But which of the Folkestone Triennial 2017’s artworks will become a permanent fixture?

The fourth edition of the Triennial has brought jelly moulds, metal men, mushroom batteries and blinging boats to the town, attracting thousands of visitors to marvel at the sights – and this is the last weekend to see them all in their full glory.

Antony Gormley's Triennial piece at Folkestone Picture: Gary Browne
Antony Gormley's Triennial piece at Folkestone Picture: Gary Browne

Each Triennial features around 20 works commissioned, some eight to 10 of the artworks are chosen to become permanent fixtures around the town, mingling with the new additions.

Forget paying to see world famous works: they’re free and available all year round. Some you will stumble across without even meaning to, some you will have to look a bit harder to find.

Works which have stayed the course, and become local sights, blending in to day to day life from previous editions, include Kent artist Tracey Emin’s Baby Things, which can be found hanging from railings, or just lying on the kerb, but if you touch them, you’ll feel they are bronze casts and not woollen mittens or cardigans. They are reminders of Folkestone’s high teenage pregnancy rate, similar to that of Margate, her home town.

Hundreds dug for gold on Sunny Sands
Hundreds dug for gold on Sunny Sands

Folkestone’s answer to Copenhagen’s Little Mermaid – the Folkestone Mermaid, by Cornelia Parker – was a commission for the 2011 Triennial.

Her watchful gaze looks out over the horizon, alluding to the threat of rising sea levels and endangered populations living by the sea.

The life-size bronze cast is, however, not a lookalike of the idealised Copenhagen Mermaid, but a real person, a free spirit and is that of local mother of two, Georgina Baker.

Michael Sailstorfer’s Folkestone Digs caught the world’s attention as thousands descended on the beach to find 30 pieces of gold buried there, but the excitement lingers on, as even today, not all of them have been declared – only about 15 were! “It’s a legacy that lives on,” says Alastair Upton, the Creative Foundation’s chief executive.

The Antony Gormley statue at Folkestone
The Antony Gormley statue at Folkestone

Some works won’t be staying, including Antony Gormley’s Another Time statues, which were only on loan to the county.

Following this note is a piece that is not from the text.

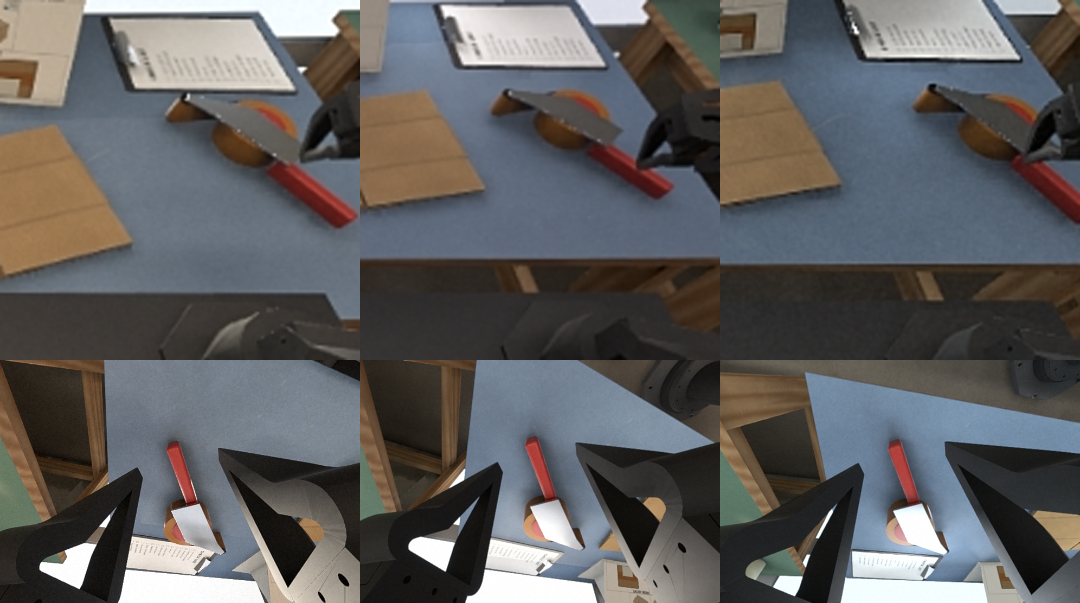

Although decisions on which works can stay have not been made public yet, here are some of the most likely candidates from this year:


She delved deep into the world of sea shells and sea shell sculptures for her work. Exploring the pleasurable possibilities of sea shells, she has created works from sea shells which have been displayed in local people’s windows for passers-by to admire. However, five have also been bronzed – to protect them from the town’s inquisitive, and on occasion, destructive, seagull population, and are fixed on walls and buildings around the town.

If they survive the seagulls, they may well stay.

Amelia Pica's seashell works in Ship Street, Folkestone Picture: Gary Browne
Amelia Pica's seashell works in Ship Street, Folkestone Picture: Gary Browne


Tontine Street, in the town’s Creative Quarter, is already adorned with a number of Triennial reminders – especially if you look up high.

They include Heaven Is A Place Where Nothing Ever Happens, Nathan Coley’s illuminated text sculpture, signifying British seaside towns and their associated with retirement, and a place of “last resort“.

This year, Folkestone artist Jonathan Wright has created a series of small, gold boats held up high along Tontine Street, representing both the hidden river, the River Pent, under the road, and the town’s first fishing boats. His creations are gilded replicas, made using a 3D printer.

Jonathan Wright's Fleet on Foot in Tontine Street, Folkestone Picture: Gary Browne
Jonathan Wright's Fleet on Foot in Tontine Street, Folkestone Picture: Gary Browne


Folkestone’s Creative Quarter is the hub of all things Triennial. Artist Michael Craig-Martin’s composition Light Bulb metaphorically lights up the junction of two streets, The Old High Street and Tontine Street and is on the curve of the building façade, signifying ideas, energy and enlightenment, representing the essence of the regeneration in Folkestone’s Creative Quarter.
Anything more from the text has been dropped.